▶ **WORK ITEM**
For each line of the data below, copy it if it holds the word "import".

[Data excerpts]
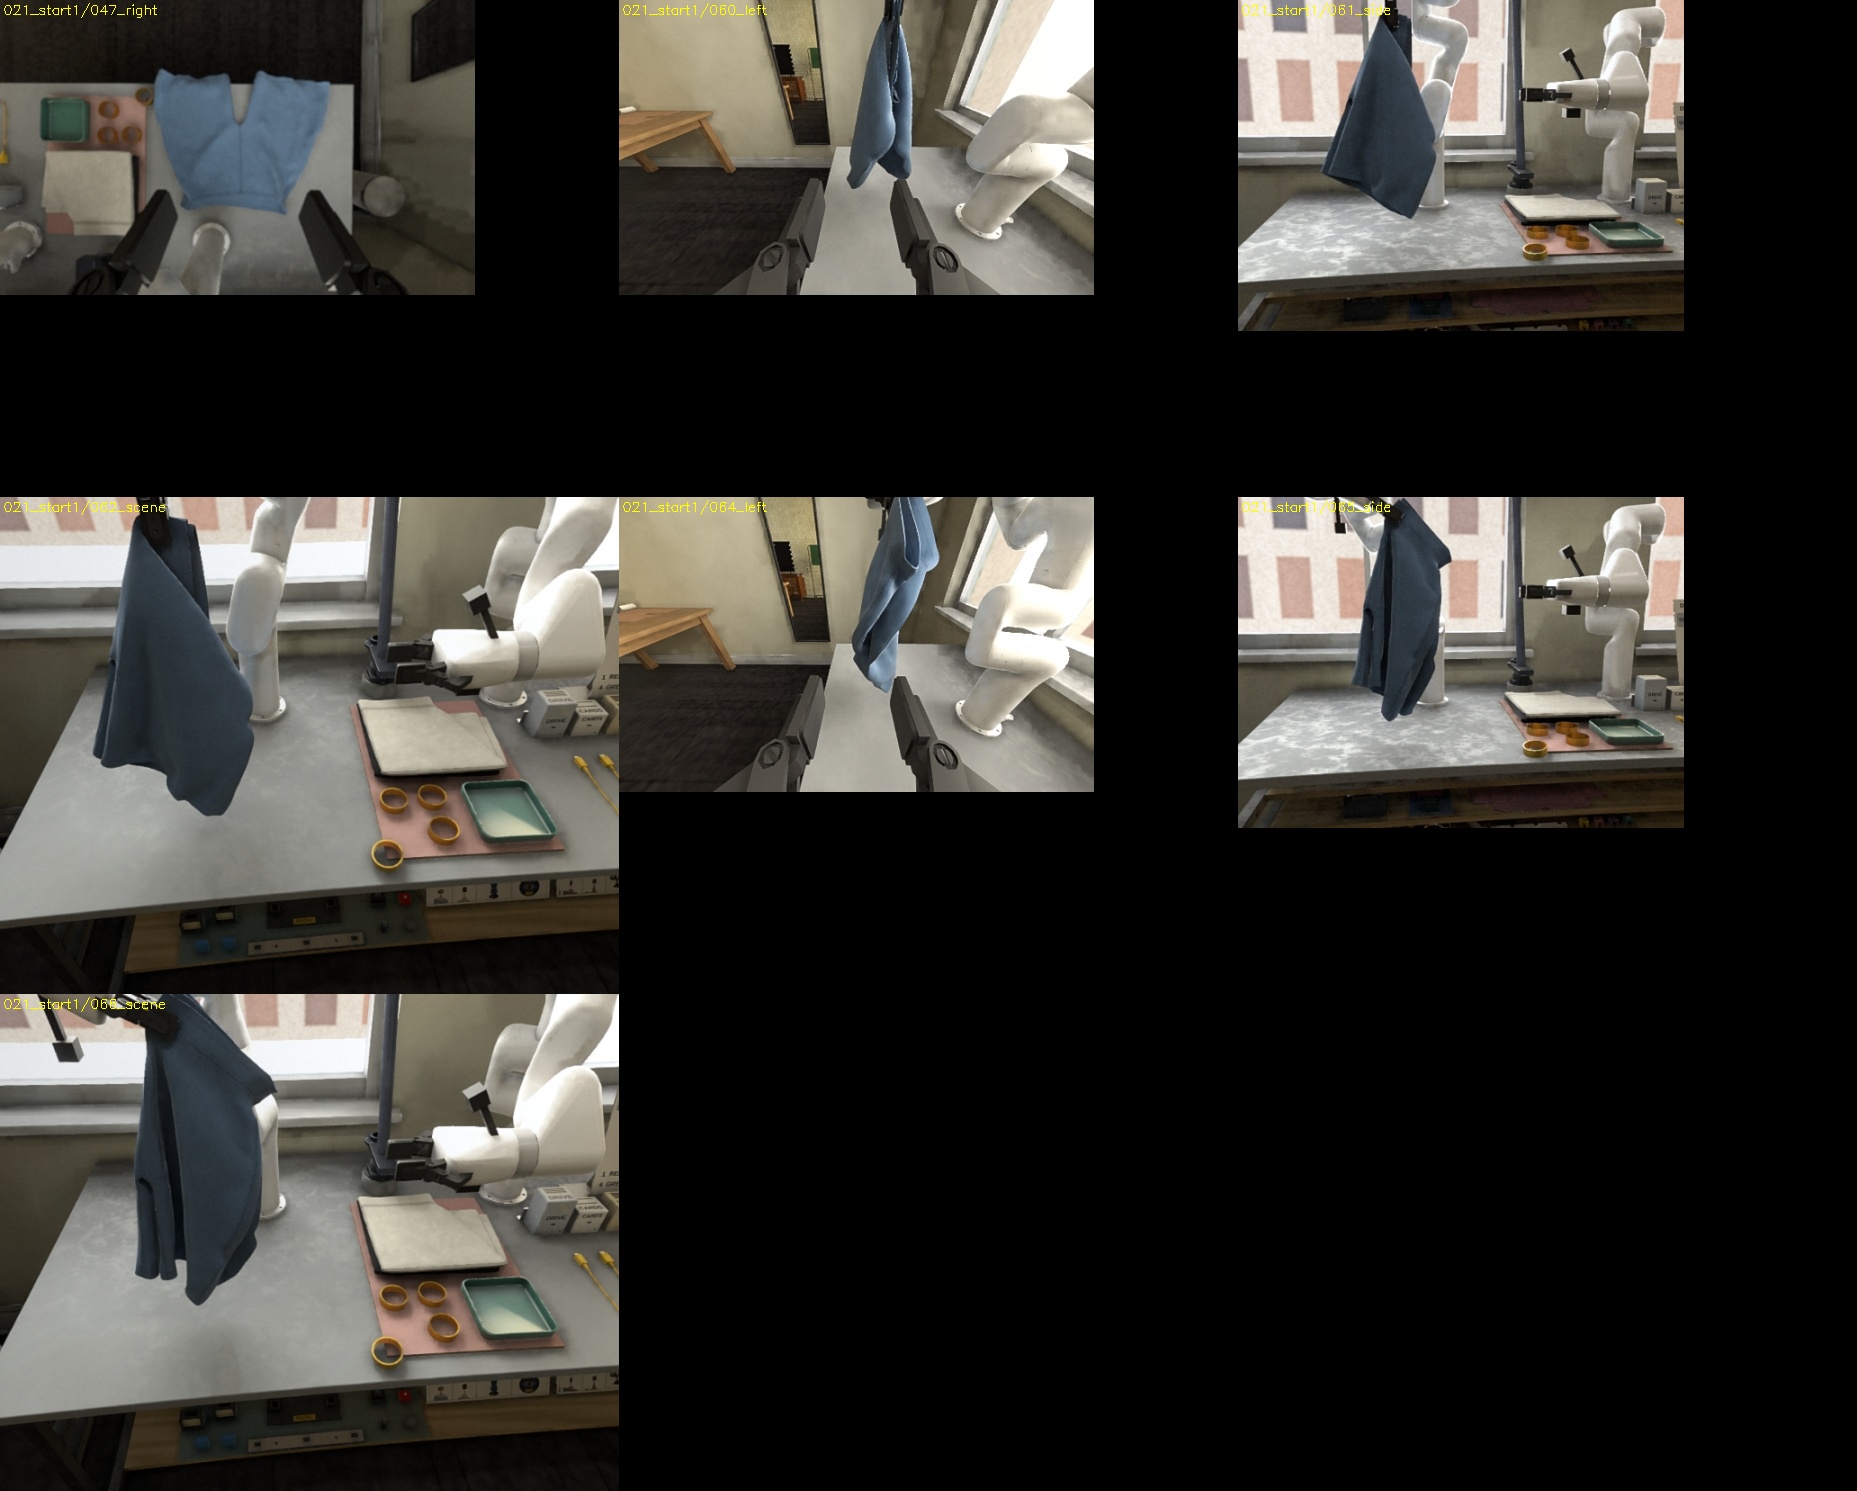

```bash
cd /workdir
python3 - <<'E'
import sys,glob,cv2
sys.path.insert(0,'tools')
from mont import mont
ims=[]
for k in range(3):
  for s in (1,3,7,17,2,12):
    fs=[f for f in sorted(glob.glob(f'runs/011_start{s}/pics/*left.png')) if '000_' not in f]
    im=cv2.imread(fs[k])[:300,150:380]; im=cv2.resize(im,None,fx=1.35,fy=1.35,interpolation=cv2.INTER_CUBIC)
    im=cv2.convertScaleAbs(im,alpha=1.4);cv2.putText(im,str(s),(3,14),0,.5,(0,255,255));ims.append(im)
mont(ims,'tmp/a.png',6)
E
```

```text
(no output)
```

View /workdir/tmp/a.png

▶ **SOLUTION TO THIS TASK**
import sys,glob,cv2
from mont import mont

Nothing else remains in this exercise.